The differing behavior between the disks is due to the difference in the default umask between the two filesystems (NTFS and ExFAT) on Linux. For NTFS-3G, the default umask is 0000; for ExFAT it’s the umask of the current process (likely 0022).
These are mask values and are applied at file or directory creation time. For example, for a directory which would be created with 0777 permissions (read, write, execute for everyone) on a file system with a umask of 0022, the effective permissions would be 0755 (read, write, execute for the owner, read and execute for group members and others).
This corresponds with what you’re seeing above; your NTFS disks are mounted with effective permissions of 0777 (0777 - 0000) while your ExFAT disk is mounted with effective permissions of 0755 (0777 - 0022).

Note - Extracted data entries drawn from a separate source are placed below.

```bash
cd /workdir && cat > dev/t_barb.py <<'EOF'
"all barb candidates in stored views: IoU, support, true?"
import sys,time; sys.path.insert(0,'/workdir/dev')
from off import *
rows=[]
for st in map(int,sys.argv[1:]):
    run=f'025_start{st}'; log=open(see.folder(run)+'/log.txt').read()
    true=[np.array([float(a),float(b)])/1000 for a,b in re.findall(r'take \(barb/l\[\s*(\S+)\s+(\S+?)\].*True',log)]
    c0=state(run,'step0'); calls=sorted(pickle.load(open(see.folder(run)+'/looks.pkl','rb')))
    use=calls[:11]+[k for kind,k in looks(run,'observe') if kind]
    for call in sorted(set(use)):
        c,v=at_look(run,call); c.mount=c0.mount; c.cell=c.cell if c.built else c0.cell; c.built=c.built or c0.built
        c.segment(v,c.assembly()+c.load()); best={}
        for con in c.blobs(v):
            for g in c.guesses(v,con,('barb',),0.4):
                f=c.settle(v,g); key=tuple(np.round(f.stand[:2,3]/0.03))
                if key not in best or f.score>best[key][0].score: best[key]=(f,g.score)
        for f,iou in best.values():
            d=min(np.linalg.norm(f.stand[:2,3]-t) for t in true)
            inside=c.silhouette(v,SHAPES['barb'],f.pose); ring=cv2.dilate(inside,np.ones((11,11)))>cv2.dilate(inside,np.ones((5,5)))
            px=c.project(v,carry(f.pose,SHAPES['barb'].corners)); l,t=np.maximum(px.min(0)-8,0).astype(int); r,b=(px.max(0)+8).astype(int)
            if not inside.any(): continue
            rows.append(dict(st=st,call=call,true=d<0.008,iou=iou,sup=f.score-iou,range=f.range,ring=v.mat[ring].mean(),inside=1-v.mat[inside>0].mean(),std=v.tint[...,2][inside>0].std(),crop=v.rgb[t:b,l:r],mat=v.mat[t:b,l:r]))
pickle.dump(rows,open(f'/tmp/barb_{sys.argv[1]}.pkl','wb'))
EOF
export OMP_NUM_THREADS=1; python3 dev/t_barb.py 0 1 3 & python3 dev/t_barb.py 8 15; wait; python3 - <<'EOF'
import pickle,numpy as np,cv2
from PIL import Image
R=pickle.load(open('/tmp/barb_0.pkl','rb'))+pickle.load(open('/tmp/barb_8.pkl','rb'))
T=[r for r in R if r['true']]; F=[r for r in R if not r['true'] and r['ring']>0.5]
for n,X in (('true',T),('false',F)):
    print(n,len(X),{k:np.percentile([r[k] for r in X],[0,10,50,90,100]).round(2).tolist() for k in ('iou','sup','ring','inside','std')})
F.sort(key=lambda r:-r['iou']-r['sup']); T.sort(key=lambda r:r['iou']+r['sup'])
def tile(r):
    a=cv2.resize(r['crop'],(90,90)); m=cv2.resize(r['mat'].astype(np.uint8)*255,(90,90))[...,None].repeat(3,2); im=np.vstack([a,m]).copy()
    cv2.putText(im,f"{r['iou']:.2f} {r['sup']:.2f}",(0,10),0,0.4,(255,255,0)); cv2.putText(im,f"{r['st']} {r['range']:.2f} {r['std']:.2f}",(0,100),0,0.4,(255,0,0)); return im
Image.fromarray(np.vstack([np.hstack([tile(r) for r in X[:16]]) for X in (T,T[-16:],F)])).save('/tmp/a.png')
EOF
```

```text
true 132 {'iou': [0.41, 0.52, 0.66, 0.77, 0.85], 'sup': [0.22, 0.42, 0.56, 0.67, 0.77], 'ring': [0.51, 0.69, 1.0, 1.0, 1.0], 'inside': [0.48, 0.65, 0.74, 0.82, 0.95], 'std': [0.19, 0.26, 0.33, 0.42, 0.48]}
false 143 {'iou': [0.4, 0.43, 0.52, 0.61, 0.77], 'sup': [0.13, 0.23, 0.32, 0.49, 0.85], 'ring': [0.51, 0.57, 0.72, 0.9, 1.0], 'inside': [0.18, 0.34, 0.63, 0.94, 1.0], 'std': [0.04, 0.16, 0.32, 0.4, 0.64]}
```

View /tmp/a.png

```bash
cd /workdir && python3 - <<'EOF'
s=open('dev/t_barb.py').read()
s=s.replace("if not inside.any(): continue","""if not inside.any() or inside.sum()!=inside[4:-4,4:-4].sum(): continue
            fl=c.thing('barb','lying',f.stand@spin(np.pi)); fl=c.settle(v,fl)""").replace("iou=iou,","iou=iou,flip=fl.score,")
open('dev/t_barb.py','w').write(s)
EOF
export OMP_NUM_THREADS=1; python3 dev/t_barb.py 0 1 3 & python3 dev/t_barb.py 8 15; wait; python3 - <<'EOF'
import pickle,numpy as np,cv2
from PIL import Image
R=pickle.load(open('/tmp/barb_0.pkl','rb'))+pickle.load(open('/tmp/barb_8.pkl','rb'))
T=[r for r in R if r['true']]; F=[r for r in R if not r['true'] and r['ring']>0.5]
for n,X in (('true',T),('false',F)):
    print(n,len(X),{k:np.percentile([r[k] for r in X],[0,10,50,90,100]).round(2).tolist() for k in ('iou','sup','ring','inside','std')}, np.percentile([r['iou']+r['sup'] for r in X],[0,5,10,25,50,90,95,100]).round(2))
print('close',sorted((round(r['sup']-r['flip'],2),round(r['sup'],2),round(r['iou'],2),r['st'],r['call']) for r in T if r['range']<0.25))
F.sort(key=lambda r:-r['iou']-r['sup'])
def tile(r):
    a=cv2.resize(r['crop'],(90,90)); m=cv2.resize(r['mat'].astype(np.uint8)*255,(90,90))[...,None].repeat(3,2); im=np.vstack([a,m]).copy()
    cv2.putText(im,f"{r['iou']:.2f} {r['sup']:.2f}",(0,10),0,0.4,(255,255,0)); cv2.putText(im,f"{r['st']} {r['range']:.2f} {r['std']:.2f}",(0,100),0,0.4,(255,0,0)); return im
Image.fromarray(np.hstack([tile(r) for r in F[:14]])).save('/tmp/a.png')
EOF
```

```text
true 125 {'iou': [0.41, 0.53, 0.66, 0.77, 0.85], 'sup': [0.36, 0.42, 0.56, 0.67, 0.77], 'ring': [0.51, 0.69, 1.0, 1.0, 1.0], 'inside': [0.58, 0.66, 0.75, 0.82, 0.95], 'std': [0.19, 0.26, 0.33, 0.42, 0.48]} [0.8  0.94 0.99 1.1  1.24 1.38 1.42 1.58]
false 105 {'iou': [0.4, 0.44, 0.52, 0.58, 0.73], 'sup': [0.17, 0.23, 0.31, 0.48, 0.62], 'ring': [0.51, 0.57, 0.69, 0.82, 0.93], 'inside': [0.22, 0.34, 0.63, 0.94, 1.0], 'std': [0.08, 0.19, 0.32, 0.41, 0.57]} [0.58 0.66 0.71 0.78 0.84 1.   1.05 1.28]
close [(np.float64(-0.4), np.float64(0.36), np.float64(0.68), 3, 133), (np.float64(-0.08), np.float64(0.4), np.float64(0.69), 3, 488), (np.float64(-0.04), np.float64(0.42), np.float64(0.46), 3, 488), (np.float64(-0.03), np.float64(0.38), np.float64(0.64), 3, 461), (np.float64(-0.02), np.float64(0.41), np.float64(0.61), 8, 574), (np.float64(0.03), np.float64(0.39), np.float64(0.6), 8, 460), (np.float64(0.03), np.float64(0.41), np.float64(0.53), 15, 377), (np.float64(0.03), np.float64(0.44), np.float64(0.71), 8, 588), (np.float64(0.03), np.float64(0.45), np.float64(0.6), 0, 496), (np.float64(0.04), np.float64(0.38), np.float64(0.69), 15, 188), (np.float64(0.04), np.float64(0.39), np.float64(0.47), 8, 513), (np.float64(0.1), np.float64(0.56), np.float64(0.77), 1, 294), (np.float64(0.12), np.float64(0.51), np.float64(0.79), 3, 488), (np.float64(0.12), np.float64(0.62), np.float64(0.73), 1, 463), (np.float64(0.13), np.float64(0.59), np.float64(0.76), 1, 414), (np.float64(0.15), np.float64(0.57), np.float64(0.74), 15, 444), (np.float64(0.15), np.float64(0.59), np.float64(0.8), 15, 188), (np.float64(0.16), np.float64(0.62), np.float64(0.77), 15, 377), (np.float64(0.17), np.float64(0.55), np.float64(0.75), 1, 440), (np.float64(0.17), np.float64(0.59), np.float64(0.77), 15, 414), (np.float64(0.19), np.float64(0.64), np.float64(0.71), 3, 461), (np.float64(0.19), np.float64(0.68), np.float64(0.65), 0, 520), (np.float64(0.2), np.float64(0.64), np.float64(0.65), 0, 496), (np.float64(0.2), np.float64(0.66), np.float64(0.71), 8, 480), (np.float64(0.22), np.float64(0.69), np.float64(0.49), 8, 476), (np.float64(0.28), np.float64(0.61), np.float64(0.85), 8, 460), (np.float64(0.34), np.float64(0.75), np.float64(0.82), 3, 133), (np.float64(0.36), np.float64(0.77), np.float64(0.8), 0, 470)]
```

The easiest way to “fix” this if you want the behavior of your ExFAT disk to match that of the NTFS disks is to mount it with a umask of 0000. To do this, you’d add the umask option to your mount options. Something like:
UUID=619D-E596 /disks/hddrive3 auto nosuid,nodev,nofail,umask=0000,x-gvfs-show 0 0
A more nuanced approach than making the disk world-writeable would be to give ownership of the mount to a specific user and group, and then use that user and group to manage the content of the disk. You can set ownership with the uid and gid mount options. In combination with the umask option:
UUID=619D-E596 /disks/hddrive3 auto nosuid,nodev,nofail,uid=your_user,gid=your_user,umask=0002,x-gvfs-show 0 0
This would give ownership to your user and group and allow that user and group read, write, and execute permissions. Others could only read/execute.
But, again, the easy solution would be the first one and just make it world-writeable; your NTFS disks already are and it would certainly ease management from a Windows system.